Les 23 hommes, bénéficiaires de mesure d’une grâce du président Félix Tshisekedi, avaient été condamnées à mort en juillet 2001 par un tribunal militaire pour l’assassinat de l’ancien chef de l’État Laurent-Désiré Kabila, tombeur du dictateur Joseph- Désiré Mobutu (1965-1997).
– Réouverture du procès –
Acteur central des deux guerres du Congo (1996-1998 et 1998-2003), Laurent-Désiré Kabila a été assassiné le 16 janvier 2001 dans son bureau par l’un de ses gardes du corps, tué par le colonel Eddy Kapend – alors aide de camp du chef de l’Etat – immédiatement après avoir tiré sur le président.
“Le président a accordé cette grâce pour des raisons purement humanitaires (…) Cette grâce n’est pas un chèque en blanc”, a déclaré Bernard Takaishe, vice-ministre de la Justice, s’adressant aux 22 bénéficiaires présents.

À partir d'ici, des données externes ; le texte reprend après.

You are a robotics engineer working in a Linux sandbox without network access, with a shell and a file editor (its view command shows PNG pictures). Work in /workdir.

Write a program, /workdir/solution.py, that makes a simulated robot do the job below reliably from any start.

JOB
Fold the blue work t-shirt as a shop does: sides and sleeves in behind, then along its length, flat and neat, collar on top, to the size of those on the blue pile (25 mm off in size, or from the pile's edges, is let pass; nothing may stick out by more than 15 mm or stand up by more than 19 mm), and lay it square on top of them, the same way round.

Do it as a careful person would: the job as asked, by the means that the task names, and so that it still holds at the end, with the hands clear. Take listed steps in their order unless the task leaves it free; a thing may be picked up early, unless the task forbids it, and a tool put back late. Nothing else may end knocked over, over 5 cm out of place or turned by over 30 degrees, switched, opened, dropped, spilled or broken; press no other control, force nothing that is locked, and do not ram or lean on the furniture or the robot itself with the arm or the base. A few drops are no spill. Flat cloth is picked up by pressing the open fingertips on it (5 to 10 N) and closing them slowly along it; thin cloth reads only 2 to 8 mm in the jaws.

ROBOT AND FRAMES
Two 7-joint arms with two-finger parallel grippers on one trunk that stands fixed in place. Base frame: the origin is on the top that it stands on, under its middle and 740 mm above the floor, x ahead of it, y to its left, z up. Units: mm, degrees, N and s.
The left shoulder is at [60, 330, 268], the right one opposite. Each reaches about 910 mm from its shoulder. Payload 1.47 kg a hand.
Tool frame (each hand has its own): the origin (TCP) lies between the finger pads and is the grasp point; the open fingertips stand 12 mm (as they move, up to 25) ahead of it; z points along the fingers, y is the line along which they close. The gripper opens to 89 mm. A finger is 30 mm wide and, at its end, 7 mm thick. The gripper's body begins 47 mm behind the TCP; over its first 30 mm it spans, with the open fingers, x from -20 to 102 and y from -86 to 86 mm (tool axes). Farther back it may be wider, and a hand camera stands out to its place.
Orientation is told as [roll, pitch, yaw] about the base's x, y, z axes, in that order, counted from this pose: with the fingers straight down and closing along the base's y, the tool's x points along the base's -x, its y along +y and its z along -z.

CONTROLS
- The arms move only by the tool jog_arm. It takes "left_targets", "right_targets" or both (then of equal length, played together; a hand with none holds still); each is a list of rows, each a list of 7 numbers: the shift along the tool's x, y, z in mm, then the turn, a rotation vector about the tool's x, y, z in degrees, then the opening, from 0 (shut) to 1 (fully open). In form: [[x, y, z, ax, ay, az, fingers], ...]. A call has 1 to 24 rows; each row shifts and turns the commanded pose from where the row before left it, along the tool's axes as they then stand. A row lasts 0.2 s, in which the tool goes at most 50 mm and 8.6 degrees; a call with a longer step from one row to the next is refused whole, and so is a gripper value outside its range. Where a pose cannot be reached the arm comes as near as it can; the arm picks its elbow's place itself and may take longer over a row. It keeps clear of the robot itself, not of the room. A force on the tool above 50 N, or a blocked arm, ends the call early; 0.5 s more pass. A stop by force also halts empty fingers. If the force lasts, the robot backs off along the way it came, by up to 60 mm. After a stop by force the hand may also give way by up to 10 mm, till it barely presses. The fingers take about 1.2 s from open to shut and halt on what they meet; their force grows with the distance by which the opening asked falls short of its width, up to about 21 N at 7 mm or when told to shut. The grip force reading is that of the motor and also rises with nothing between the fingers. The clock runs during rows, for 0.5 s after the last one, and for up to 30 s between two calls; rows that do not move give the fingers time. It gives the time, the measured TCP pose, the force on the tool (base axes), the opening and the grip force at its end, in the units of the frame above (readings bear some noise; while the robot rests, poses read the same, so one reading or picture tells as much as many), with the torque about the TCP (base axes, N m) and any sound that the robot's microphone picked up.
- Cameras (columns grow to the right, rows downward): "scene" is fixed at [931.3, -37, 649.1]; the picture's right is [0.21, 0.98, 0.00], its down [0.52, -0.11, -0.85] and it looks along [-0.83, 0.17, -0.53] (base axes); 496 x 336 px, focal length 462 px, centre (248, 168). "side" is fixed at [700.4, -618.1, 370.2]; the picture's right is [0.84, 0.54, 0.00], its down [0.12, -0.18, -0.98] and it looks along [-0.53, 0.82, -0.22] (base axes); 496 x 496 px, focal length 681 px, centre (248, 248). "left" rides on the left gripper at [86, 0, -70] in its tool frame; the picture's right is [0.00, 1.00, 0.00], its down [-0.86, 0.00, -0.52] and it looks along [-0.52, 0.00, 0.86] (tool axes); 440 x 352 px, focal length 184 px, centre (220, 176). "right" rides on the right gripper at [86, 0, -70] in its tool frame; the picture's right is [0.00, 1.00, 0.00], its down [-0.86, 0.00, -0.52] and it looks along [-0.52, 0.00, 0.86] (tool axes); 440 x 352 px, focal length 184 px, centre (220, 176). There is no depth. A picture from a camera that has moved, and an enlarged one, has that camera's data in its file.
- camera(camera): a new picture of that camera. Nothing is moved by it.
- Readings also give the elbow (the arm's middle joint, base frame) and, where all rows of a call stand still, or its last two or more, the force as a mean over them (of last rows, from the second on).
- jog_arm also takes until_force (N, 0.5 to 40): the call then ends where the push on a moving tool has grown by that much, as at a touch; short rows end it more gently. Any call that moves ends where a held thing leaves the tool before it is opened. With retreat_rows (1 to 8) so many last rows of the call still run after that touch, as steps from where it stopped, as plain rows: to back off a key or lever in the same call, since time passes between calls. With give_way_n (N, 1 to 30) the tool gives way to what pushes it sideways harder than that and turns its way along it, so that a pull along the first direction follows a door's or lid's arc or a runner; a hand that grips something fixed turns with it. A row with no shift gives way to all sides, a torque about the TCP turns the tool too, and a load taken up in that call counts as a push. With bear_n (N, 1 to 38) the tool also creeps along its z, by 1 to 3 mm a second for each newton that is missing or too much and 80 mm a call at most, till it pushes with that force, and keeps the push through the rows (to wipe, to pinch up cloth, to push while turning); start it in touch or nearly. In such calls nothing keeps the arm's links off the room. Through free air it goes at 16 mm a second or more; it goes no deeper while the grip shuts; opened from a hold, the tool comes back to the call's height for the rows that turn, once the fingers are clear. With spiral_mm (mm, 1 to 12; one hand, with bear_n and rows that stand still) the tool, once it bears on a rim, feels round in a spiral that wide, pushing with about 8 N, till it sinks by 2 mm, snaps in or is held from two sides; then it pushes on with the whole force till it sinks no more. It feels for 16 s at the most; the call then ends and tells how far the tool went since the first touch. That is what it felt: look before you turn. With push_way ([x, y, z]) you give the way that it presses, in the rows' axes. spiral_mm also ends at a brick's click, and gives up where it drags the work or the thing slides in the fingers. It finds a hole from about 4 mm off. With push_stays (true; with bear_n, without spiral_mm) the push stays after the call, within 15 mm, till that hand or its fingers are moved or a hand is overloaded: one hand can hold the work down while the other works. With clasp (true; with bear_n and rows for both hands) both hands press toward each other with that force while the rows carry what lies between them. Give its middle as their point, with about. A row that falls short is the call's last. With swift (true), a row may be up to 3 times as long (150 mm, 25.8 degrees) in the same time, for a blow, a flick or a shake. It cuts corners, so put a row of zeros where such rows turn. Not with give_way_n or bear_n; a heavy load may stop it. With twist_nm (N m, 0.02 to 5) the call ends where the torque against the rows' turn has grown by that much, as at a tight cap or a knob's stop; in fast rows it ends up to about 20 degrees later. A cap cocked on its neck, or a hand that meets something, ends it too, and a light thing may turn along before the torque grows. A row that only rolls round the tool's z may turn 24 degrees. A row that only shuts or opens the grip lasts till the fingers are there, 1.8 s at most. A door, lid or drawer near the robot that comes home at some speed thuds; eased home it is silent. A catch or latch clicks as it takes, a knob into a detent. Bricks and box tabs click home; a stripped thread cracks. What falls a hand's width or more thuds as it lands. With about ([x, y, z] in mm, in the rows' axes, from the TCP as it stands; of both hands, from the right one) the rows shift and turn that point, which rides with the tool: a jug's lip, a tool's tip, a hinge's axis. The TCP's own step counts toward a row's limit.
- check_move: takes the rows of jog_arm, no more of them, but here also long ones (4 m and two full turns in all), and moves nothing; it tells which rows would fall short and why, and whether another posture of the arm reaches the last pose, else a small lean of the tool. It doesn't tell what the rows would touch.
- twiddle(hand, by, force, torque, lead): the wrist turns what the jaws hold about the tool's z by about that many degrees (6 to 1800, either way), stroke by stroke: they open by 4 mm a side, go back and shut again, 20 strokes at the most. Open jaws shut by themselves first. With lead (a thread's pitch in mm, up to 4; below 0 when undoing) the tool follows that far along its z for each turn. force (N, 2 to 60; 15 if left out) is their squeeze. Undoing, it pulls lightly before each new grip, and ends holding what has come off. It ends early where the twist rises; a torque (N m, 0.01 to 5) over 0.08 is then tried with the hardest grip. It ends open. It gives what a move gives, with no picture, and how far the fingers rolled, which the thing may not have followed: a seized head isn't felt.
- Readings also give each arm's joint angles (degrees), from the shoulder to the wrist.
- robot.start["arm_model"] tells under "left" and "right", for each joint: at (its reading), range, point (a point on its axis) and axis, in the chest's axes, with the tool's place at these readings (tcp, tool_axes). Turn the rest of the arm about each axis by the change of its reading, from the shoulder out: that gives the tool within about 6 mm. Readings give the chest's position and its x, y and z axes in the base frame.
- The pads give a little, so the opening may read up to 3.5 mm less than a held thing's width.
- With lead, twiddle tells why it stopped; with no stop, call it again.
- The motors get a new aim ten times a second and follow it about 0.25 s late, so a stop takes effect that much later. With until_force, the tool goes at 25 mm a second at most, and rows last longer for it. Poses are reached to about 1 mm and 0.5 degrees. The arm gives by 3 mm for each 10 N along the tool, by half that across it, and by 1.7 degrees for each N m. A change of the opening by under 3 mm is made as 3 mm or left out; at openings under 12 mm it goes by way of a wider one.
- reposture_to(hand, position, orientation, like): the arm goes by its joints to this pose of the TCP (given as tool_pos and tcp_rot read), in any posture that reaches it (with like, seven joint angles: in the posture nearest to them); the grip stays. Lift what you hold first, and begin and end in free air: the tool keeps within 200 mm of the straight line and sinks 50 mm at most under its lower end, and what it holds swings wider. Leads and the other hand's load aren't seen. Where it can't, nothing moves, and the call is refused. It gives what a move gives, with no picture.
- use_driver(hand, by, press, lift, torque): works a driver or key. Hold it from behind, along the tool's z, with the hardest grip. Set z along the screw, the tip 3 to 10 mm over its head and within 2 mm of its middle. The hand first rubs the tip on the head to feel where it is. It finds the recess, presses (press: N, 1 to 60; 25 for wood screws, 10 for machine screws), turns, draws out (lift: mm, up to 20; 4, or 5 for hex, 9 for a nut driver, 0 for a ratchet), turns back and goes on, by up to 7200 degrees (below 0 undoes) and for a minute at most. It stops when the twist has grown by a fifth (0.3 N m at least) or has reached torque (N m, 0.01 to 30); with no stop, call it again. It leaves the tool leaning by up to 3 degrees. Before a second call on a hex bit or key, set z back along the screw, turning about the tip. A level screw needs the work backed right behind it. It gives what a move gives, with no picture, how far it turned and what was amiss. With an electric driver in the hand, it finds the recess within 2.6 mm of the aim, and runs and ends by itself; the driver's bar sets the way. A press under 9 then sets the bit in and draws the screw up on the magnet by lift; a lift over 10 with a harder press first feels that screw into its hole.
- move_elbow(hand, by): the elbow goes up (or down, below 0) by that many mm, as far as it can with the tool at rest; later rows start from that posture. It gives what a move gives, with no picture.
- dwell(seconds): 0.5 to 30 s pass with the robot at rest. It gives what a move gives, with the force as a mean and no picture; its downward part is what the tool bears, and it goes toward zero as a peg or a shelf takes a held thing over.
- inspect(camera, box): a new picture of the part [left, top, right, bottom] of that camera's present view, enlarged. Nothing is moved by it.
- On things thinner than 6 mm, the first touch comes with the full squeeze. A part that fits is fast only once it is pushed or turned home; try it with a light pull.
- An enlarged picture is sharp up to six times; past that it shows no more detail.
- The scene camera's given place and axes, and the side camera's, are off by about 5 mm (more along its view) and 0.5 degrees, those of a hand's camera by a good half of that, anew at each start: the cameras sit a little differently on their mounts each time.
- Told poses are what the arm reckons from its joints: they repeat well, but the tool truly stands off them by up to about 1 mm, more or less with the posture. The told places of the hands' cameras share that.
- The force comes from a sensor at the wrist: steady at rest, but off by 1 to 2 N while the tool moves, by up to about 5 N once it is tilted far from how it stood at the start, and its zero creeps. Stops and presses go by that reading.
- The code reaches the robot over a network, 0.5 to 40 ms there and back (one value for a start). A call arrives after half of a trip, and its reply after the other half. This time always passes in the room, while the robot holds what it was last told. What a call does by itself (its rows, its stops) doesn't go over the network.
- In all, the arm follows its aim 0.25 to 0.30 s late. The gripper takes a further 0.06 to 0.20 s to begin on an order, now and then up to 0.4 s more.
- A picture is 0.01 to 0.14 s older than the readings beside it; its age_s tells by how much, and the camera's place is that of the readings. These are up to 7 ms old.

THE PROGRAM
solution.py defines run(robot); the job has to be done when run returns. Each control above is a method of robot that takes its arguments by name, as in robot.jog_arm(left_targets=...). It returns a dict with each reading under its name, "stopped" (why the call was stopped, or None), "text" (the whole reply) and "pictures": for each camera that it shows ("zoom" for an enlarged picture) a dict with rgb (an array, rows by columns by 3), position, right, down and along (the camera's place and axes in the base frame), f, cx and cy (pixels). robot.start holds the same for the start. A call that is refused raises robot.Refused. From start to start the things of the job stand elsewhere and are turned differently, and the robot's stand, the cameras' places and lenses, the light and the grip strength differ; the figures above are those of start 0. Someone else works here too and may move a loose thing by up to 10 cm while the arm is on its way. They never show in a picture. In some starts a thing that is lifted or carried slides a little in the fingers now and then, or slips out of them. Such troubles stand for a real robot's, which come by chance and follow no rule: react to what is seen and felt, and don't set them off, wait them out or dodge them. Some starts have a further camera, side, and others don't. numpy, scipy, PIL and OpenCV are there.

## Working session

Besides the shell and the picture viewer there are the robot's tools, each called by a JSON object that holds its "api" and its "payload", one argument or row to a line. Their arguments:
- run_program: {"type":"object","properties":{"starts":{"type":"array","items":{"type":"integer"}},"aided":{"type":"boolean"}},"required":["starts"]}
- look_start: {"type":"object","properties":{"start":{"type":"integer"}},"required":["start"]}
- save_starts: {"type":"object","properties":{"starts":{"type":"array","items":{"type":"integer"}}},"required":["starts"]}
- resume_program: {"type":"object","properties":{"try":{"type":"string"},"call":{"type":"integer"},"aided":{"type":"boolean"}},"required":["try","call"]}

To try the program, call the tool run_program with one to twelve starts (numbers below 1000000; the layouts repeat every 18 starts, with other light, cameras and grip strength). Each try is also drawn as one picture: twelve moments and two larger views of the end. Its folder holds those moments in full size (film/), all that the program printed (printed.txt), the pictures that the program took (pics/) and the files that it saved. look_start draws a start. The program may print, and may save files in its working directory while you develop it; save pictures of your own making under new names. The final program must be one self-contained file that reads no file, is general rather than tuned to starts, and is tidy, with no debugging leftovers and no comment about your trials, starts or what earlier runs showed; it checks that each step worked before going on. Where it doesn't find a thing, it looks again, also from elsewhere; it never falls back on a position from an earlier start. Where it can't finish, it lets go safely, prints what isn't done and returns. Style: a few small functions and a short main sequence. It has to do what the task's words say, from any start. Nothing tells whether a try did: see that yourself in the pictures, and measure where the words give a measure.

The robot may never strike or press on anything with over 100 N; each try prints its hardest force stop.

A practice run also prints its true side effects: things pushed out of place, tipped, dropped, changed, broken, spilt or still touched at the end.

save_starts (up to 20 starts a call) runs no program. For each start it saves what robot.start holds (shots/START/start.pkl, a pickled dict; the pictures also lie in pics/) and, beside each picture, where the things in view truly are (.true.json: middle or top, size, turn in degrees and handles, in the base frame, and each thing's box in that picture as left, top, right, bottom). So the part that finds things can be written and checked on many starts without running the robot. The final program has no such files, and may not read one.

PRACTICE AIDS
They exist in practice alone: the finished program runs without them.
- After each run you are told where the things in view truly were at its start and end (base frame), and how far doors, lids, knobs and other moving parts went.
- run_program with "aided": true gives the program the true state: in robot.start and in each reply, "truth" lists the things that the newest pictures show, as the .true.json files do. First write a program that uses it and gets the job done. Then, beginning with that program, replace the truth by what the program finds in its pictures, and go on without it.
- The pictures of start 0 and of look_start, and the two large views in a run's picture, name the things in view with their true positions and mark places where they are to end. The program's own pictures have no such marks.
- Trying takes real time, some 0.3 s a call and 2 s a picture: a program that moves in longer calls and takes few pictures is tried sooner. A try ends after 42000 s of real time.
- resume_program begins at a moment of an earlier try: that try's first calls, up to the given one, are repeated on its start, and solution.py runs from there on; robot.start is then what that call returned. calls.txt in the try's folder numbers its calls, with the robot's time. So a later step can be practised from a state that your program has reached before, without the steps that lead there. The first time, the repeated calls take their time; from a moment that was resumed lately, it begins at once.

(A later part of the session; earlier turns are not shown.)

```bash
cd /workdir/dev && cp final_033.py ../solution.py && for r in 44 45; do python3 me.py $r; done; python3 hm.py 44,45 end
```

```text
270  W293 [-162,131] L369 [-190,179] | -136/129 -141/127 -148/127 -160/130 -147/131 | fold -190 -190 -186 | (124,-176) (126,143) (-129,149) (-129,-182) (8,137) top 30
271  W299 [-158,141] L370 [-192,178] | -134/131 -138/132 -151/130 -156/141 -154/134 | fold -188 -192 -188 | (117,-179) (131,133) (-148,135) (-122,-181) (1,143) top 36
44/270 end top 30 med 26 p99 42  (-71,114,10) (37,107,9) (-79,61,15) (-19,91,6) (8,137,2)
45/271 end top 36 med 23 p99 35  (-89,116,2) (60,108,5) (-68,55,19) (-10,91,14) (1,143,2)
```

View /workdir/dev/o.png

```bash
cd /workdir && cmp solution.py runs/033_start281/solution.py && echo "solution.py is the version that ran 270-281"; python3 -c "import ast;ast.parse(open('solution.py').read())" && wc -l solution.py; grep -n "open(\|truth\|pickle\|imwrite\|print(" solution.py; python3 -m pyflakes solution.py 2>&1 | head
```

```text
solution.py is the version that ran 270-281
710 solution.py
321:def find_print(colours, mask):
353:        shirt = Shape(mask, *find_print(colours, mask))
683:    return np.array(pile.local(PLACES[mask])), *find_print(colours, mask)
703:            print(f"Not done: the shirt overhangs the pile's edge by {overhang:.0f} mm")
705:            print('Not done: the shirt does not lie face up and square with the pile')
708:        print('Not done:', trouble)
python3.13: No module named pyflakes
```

“Il ne faut pas que demain vous puissiez vous retrouvez dans les situations qui ont fait que vous soyez privés de liberté”, a-t-il ajouté.
“La grâce ne va pas effacer les crimes pour lesquels vous avez été condamnés”. Une telle mesure a été prise “tout simplement parce qu’on veut remettre le pays sur les rails, apporter une certaine quiétude aux Congolais”, a-t-il nsisté.
Interrogé à leur sortie de prison, certains bénéficiaires ont plaidé pour la réouverture du procès.“Mon vœu c’est de voir la réouverture de ce procès pour être lavé. Je suis un ressuscité, je le dis avec les larmes aux yeux”, a déclaré Césaire Muzima, âgé de 54 ans, qui clame son innocence. “J’ai été condamné à mort pour +trahison+. J’ai trahi qui?” s’est-il interrogé, en disant être “à la disposition de la nation”.
Malgré l’insistance de l’AFP, personne dans l’entourage de l’ex-président Joseph Kabila, fils du défunt président Laurent-Désiré Kabila, n’a voulu commenter dans l’immédiat ces libérations.
La mesure de grâce a été prise par le président Tshisekedi le 31 décembre, après que le chef de l’État a mis fin le 6 décembre à la coalition qu’il formait avec le camp de son prédécesseur et fils du défunt président, Joseph Kabila.